During the visit, the CPT delegation examined the treatment of persons deprived of their liberty by various police agencies, in particular in the Federation of Bosnia and Herzegovina (FBiH), and the effectiveness of investigations into allegations of ill-treatment by the police. The delegation also examined the treatment of pre-trial detainees in four prison establishments under the FBiH and State Ministries of Justice.
As was the case during its previous visit in 2019, the CPT once again received numerous allegations of physical ill-treatment of detained persons by police officers, notably from the Sarajevo Cantonal Police. These consisted mainly of slaps, punches, kicks and blows with batons and the butts of service weapons inflicted by police officers on criminal suspects, either at the time of their arrest or during interrogation. The report describes several specific individual cases, supported by medical evidence.
The CPT considers that ill-treatment by police officers remains a serious problem which requires vigorous action by the BiH authorities, including a formal statement at the highest political level expressing a policy of zero tolerance towards police misconduct, targeted training activities on the professional interviewing of criminal suspects, and the introduction of audio-video electronic recording of all police interviews. The report concludes that the failure of the BiH authorities to address such serious and persistent concerns may lead the Committee to consider the opening of the procedure under Article 10, paragraph 2, of its Convention.

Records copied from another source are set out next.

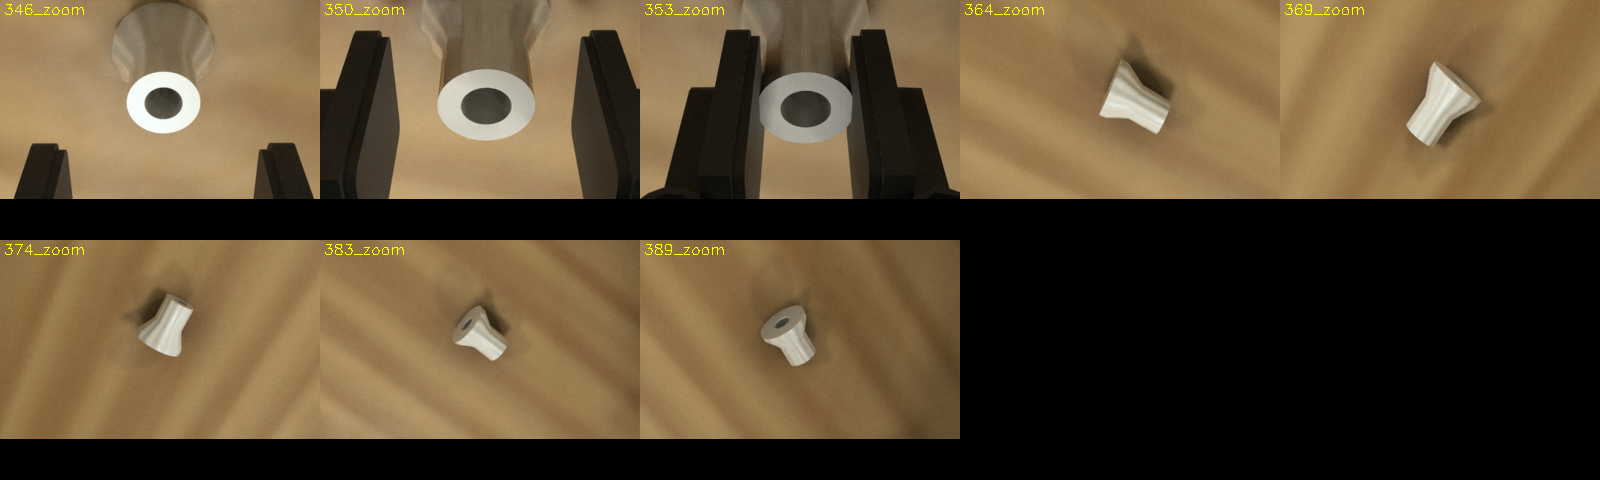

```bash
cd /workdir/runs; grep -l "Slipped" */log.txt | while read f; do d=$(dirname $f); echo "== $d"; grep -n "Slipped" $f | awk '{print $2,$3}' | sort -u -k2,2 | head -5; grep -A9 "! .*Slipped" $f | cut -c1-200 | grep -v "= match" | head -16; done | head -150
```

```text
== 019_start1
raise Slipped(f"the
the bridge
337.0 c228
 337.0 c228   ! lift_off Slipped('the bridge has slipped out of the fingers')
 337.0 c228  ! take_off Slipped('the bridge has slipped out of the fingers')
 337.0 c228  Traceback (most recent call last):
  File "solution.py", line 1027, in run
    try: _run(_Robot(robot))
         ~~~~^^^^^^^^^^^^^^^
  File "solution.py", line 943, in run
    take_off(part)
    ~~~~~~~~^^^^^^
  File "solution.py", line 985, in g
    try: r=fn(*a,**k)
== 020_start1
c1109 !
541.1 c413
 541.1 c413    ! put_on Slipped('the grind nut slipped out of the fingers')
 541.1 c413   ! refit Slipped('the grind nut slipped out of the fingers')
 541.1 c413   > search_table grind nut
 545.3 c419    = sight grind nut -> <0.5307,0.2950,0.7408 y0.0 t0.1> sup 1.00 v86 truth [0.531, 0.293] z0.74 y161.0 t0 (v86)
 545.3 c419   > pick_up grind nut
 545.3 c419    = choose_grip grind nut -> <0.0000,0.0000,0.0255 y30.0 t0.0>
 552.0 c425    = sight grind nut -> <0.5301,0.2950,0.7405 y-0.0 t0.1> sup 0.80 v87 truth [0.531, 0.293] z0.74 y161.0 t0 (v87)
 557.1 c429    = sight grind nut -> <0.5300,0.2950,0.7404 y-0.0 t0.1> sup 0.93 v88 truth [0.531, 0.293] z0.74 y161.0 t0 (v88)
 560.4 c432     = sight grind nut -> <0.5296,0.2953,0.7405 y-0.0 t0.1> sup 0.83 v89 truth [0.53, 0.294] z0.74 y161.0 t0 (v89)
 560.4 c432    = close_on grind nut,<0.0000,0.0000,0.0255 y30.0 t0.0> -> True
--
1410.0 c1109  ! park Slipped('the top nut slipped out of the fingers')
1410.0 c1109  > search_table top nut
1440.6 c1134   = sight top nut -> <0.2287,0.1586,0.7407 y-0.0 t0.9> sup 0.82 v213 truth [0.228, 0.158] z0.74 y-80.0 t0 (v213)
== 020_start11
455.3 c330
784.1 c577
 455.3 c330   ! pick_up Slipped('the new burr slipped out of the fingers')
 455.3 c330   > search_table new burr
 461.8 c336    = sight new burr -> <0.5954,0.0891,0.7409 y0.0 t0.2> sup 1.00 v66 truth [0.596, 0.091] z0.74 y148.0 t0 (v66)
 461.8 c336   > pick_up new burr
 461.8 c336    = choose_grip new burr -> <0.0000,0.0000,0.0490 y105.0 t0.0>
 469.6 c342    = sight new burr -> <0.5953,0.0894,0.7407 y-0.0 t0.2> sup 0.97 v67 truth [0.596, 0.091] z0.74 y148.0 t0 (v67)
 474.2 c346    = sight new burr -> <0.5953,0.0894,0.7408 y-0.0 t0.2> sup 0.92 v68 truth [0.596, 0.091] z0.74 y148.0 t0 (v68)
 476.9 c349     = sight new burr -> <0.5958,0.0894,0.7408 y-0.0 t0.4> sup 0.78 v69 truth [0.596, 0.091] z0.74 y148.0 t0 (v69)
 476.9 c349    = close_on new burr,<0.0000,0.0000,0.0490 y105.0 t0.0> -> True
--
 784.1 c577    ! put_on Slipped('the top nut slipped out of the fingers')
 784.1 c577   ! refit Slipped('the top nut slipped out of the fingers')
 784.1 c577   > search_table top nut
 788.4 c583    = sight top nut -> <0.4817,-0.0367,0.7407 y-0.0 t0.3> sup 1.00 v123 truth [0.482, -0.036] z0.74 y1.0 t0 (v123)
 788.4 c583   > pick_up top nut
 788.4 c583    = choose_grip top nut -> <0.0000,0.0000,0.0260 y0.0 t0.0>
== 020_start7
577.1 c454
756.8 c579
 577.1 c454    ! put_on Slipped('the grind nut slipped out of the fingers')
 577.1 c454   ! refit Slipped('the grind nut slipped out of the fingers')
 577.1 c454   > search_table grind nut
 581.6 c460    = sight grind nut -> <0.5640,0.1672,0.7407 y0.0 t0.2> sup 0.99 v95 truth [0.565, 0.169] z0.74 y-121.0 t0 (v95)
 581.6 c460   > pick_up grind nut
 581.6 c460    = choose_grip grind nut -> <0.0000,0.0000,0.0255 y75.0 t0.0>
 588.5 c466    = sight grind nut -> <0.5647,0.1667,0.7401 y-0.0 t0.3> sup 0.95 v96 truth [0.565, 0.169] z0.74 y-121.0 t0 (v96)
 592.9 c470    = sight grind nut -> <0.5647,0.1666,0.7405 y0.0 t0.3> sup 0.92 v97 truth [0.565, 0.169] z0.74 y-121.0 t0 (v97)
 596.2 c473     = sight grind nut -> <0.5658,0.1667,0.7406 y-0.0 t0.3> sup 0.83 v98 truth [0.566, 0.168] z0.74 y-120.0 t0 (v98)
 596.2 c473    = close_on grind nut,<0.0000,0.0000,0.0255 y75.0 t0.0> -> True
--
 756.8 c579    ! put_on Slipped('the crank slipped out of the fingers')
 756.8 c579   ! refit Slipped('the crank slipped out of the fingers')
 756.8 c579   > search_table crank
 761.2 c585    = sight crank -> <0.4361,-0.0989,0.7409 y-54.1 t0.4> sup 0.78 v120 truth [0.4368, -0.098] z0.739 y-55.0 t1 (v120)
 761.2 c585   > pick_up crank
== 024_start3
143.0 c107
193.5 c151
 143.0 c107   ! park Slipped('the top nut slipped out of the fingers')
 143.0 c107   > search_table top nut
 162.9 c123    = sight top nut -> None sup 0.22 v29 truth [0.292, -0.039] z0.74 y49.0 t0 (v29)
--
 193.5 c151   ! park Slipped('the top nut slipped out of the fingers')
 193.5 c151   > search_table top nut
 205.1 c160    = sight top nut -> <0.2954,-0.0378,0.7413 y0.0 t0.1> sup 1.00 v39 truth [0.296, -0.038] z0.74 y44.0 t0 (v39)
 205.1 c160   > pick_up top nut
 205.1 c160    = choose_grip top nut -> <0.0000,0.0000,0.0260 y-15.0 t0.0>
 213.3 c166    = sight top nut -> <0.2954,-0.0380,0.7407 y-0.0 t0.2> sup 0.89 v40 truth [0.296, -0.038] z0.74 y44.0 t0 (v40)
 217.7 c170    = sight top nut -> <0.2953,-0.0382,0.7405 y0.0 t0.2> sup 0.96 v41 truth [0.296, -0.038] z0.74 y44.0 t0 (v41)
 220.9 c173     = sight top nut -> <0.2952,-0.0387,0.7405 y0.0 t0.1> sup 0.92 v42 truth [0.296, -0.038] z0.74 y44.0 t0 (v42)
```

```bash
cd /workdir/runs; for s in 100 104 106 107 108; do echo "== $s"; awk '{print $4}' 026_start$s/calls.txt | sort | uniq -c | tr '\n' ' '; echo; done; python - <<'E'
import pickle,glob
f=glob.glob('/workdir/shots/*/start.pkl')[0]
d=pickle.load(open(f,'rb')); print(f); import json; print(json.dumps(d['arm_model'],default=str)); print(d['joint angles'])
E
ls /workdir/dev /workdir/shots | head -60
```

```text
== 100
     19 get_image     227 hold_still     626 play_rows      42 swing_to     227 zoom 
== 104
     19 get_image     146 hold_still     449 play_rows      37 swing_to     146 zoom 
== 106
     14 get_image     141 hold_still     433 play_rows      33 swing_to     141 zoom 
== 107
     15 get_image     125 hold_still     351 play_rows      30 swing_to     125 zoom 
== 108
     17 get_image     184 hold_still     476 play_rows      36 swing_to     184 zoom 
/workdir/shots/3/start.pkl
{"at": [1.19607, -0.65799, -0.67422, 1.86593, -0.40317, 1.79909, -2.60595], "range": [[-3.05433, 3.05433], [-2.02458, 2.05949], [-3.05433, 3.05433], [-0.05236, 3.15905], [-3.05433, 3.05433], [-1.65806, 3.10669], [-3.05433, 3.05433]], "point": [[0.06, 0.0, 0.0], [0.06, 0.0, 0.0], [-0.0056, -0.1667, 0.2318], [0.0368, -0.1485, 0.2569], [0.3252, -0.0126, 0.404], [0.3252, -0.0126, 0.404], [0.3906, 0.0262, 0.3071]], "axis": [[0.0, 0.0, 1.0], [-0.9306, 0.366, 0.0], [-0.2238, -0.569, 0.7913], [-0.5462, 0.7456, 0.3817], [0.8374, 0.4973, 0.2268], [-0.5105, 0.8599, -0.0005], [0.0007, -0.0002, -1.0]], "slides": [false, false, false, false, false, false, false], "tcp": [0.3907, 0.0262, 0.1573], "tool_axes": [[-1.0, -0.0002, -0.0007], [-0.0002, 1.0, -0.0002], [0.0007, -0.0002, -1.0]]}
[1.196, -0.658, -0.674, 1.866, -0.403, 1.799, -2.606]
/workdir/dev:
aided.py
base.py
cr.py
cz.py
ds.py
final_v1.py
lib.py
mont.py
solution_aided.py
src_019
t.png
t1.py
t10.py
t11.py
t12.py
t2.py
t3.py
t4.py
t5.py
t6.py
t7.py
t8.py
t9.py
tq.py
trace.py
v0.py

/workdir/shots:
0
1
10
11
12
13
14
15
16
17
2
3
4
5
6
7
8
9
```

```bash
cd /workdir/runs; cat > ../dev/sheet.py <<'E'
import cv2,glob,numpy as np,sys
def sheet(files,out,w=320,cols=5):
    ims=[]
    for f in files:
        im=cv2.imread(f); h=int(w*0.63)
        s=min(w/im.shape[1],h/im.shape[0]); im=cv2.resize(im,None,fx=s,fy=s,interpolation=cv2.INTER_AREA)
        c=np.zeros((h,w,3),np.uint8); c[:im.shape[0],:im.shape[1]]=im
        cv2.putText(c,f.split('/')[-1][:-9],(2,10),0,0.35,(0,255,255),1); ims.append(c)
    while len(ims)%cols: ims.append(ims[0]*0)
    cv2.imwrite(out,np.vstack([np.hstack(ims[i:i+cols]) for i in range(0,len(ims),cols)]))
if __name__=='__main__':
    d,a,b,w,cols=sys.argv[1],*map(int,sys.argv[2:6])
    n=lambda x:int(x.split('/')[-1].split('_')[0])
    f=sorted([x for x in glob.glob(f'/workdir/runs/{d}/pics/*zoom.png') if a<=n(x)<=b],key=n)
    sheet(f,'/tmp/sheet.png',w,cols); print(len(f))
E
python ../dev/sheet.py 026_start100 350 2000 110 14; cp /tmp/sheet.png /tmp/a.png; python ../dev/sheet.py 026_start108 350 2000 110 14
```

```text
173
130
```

A detailed assessment of prosecutorial and administrative investigations into allegations of ill-treatment revealed that, in numerous instances, such investigations cannot be considered to be effective, particularly in view of their lack of timeliness and thoroughness. In particular, the CPT noted a lack of proactive action by prosecutors in the use of special investigative measures and a formalistic approach in their communication and cooperation with the police. The Committee recommends that the High Judicial and Prosecutorial Council adopt a binding instruction on the methodology of investigations into cases of alleged ill-treatment by the police.
As regards legal safeguards against ill-treatment, measures must be taken to guarantee the right of access to a lawyer from the outset of detention and to ensure that medical examinations of detained persons in hospitals are always conducted out of the hearing of police officers.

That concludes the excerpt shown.